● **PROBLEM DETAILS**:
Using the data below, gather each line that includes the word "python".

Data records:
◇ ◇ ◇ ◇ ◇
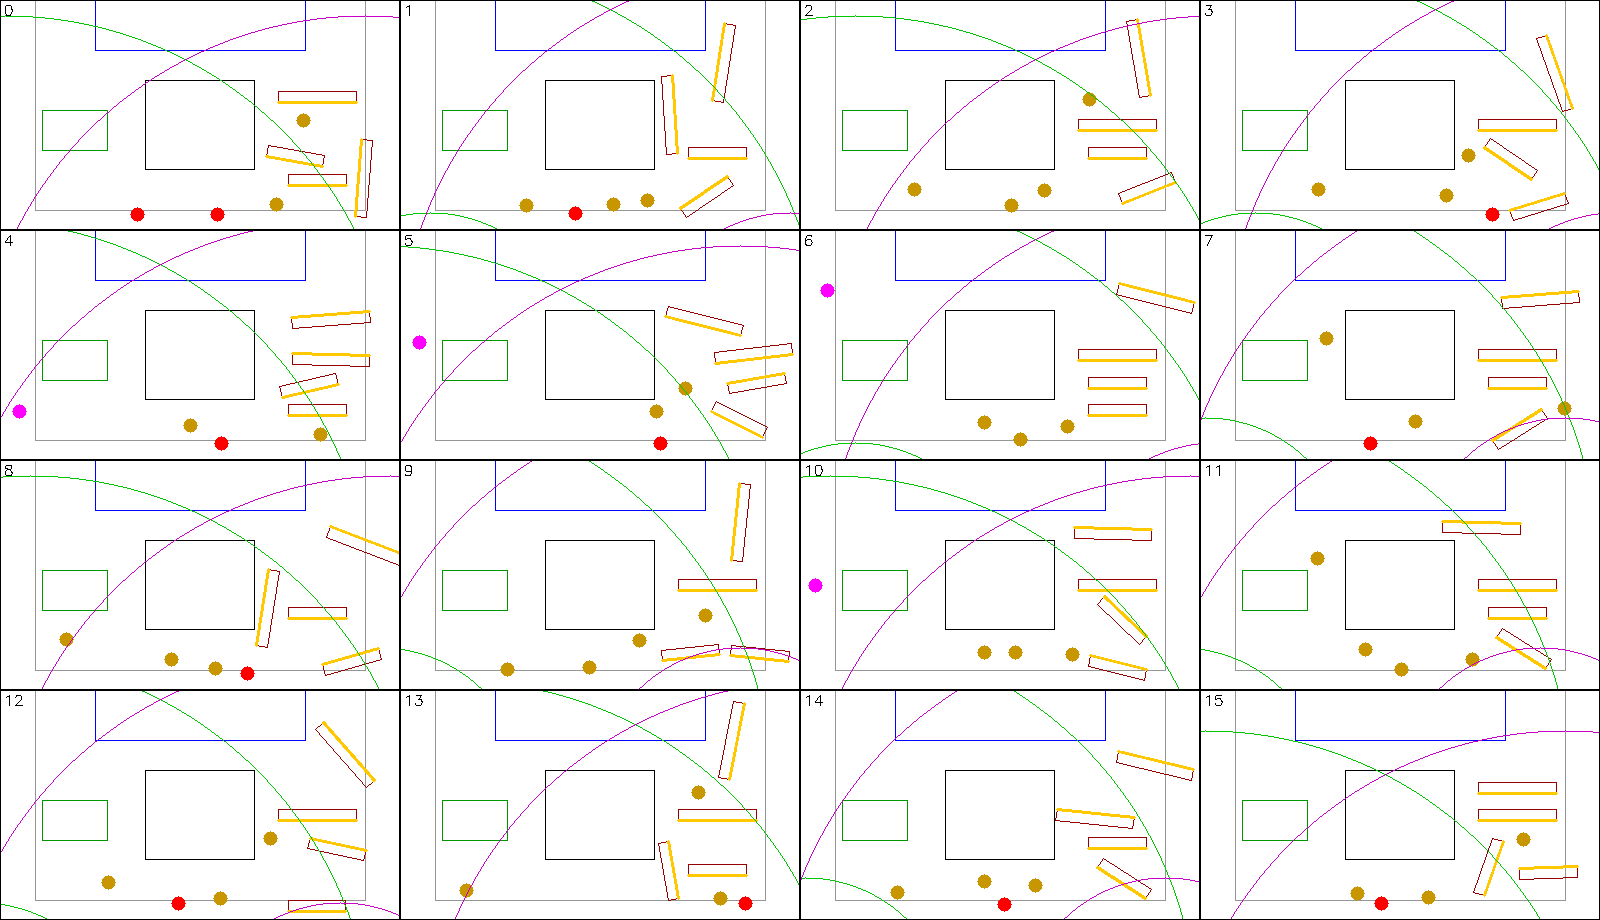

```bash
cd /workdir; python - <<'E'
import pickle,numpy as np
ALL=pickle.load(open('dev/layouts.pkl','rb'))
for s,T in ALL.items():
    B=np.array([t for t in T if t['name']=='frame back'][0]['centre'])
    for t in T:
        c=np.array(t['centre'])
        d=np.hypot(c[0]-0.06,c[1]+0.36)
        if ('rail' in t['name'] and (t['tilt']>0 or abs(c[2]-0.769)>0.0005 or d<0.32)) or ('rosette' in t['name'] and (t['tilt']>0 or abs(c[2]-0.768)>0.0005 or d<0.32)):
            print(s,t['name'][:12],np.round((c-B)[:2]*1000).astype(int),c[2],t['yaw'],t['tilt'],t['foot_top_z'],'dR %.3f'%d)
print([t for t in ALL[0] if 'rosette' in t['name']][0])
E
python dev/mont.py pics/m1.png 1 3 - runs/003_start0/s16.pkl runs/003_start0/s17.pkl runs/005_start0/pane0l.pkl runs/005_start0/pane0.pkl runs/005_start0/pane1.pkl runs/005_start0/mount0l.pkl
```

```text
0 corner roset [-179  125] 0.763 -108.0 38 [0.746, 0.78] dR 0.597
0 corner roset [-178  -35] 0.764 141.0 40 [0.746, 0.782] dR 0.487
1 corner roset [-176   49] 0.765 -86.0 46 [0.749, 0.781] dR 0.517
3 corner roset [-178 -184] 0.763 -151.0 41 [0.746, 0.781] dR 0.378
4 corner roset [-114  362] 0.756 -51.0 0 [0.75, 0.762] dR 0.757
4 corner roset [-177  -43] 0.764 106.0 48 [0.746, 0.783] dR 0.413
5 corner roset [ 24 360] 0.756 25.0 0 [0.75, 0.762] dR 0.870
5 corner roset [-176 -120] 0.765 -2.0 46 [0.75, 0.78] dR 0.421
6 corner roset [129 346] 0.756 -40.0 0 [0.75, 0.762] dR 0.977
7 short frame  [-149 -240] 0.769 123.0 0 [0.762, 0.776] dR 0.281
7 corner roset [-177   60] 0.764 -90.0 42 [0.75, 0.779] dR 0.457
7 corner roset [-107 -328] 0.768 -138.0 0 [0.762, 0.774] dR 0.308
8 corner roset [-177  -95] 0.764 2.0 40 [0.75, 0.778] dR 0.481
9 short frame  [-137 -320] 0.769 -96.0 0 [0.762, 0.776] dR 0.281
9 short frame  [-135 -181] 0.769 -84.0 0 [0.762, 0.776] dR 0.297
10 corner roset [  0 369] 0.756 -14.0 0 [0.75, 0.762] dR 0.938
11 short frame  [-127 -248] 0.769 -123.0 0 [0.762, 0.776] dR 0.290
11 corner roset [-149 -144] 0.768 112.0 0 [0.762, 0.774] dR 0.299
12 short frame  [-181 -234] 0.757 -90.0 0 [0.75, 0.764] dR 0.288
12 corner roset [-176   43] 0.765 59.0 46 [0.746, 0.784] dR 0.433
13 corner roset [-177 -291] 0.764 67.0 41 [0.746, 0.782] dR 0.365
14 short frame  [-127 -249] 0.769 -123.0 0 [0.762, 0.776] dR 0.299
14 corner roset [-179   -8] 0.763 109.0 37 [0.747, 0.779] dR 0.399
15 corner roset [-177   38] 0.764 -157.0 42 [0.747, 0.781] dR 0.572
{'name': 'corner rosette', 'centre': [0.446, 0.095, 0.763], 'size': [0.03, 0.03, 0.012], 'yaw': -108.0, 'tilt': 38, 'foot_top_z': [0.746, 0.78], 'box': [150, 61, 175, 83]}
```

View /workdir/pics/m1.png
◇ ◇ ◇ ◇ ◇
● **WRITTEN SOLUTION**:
cd /workdir; python - <<'E'
python dev/mont.py pics/m1.png 1 3 - runs/003_start0/s16.pkl runs/003_start0/s17.pkl runs/005_start0/pane0l.pkl runs/005_start0/pane0.pkl runs/005_start0/pane1.pkl runs/005_start0/mount0l.pkl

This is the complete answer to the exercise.